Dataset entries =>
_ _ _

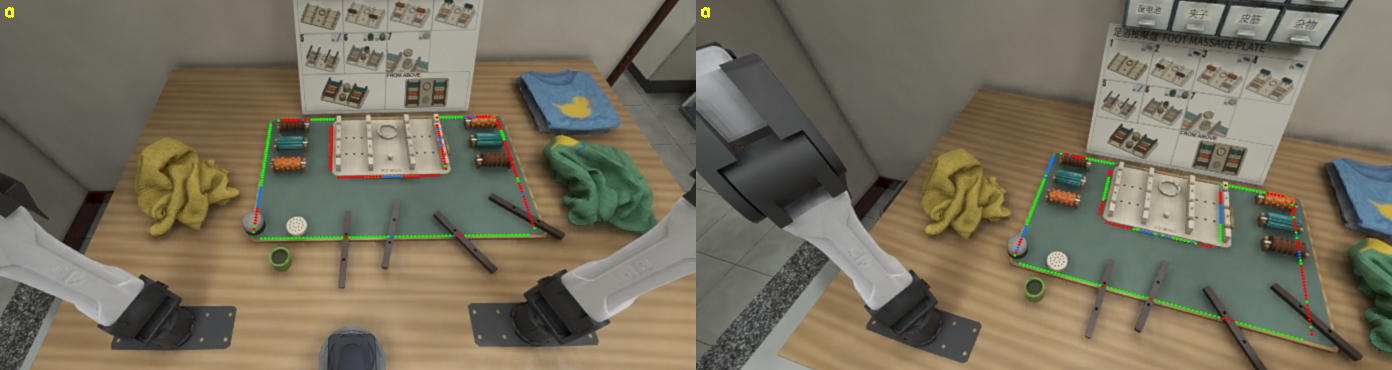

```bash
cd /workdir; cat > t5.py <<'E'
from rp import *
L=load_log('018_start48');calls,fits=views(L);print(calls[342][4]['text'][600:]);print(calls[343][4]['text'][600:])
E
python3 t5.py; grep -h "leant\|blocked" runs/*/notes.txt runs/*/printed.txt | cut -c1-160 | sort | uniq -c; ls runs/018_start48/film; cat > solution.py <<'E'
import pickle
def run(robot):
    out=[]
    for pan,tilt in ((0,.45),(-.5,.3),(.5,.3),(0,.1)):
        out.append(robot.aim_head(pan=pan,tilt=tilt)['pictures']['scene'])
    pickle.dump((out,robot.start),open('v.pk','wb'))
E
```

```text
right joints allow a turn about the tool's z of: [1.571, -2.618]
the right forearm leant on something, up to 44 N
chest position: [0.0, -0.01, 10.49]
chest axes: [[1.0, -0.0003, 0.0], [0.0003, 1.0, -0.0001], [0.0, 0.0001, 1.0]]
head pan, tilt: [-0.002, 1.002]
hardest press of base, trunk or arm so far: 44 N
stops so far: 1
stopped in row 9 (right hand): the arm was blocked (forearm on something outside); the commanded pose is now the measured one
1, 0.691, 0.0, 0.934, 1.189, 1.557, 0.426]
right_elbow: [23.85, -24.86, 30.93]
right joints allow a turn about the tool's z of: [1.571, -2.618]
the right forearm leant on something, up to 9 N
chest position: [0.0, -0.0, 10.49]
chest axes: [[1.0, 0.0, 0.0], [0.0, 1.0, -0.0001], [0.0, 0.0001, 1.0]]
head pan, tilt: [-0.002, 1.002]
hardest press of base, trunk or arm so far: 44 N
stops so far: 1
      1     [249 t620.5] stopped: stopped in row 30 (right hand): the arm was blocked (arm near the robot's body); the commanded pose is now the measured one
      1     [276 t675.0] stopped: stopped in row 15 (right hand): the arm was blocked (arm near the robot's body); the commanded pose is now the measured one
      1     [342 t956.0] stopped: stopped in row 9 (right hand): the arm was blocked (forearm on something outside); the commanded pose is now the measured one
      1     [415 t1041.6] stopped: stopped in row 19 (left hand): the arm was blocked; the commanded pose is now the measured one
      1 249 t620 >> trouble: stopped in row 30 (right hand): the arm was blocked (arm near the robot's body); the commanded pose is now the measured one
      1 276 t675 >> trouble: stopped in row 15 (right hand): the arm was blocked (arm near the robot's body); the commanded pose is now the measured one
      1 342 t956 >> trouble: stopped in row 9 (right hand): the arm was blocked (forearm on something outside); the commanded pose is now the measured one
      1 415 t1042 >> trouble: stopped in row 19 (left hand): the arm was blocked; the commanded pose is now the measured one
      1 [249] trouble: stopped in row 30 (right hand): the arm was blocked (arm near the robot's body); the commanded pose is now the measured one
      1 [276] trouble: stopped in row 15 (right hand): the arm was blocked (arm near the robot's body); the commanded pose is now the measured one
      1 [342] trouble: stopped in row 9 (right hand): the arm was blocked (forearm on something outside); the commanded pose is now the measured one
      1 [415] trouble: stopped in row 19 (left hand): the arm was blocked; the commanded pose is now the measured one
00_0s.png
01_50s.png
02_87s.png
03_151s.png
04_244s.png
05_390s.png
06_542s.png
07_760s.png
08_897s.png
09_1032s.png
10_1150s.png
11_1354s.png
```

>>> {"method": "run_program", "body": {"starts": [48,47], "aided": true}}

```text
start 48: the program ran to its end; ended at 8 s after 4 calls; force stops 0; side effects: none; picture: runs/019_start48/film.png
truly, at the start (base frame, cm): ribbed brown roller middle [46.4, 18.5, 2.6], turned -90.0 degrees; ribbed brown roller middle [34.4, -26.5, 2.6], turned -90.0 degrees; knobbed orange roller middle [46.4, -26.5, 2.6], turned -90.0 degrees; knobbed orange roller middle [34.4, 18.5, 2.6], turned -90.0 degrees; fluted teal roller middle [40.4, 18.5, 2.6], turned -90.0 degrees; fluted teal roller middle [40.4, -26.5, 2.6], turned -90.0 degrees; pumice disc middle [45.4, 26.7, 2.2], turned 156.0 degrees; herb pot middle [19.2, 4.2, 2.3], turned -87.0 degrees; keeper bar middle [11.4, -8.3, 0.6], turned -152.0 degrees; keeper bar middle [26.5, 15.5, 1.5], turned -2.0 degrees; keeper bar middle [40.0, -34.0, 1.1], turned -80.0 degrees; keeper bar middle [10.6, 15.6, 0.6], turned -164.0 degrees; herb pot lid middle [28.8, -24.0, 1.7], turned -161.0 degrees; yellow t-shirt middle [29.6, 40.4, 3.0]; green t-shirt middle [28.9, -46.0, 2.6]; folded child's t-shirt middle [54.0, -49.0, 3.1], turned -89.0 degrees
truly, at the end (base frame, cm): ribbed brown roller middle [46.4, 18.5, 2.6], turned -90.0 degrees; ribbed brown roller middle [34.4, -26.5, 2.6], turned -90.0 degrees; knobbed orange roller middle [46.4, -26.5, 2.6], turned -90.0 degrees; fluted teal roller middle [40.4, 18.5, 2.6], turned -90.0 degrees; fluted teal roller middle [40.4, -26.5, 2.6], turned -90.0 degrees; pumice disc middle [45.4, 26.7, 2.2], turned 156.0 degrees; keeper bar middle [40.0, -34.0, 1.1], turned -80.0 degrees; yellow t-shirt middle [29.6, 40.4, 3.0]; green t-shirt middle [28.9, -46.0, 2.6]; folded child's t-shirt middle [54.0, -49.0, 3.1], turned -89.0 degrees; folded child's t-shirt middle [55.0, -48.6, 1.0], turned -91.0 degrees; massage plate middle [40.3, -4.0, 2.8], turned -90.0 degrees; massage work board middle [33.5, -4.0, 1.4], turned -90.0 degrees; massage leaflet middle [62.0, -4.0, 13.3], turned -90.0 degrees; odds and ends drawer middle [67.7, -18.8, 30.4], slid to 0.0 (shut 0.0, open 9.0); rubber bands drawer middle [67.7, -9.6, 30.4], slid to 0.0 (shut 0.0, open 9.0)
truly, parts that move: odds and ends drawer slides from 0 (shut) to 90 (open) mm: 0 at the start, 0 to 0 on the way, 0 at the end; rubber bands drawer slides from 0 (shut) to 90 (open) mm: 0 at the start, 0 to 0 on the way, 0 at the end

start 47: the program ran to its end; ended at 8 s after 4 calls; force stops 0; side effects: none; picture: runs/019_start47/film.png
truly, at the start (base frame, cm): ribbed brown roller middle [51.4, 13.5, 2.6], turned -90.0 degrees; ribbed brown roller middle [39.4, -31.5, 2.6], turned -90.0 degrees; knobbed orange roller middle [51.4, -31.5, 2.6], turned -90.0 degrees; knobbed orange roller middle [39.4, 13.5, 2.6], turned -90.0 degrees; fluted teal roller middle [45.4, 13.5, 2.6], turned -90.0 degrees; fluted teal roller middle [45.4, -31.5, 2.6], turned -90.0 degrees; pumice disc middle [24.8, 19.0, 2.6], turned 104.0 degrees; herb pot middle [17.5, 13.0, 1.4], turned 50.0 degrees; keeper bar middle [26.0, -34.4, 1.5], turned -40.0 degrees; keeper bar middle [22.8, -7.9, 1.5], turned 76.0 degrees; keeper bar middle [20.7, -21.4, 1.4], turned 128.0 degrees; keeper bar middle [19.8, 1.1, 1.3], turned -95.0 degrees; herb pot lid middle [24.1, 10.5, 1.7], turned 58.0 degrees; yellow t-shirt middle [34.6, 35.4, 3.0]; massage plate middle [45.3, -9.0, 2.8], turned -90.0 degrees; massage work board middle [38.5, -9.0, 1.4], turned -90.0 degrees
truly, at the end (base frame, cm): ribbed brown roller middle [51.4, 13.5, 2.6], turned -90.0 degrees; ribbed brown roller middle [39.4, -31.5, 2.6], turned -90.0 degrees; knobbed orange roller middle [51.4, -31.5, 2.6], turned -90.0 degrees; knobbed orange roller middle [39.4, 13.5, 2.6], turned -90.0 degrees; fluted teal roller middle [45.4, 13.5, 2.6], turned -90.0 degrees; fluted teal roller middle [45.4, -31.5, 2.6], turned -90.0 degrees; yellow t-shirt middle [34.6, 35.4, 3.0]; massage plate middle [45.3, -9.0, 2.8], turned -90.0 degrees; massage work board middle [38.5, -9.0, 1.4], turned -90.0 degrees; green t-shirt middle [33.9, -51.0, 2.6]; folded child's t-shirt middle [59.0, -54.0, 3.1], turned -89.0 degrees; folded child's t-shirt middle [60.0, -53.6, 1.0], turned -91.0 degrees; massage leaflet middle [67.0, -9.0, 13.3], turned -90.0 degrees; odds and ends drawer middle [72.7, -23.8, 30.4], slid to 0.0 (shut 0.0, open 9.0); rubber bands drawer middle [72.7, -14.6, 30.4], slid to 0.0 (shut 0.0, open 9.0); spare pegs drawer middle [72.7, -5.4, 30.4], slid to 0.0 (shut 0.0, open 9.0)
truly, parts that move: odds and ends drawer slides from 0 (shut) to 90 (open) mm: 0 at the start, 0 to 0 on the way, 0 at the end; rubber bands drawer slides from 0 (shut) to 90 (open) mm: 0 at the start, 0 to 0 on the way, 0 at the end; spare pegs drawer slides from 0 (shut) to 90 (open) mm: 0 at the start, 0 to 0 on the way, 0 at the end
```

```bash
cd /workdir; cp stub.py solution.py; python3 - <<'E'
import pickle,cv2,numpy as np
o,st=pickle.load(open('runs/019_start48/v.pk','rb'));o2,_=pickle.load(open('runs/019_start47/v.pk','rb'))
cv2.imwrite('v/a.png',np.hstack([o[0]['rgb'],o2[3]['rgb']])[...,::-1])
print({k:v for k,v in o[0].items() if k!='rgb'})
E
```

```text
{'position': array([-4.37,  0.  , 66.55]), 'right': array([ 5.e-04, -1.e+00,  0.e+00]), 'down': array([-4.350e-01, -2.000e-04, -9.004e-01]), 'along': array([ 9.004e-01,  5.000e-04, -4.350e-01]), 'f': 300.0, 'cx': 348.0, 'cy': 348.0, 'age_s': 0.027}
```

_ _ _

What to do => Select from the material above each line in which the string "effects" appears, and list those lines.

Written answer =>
start 48: the program ran to its end; ended at 8 s after 4 calls; force stops 0; side effects: none; picture: runs/019_start48/film.png
start 47: the program ran to its end; ended at 8 s after 4 calls; force stops 0; side effects: none; picture: runs/019_start47/film.png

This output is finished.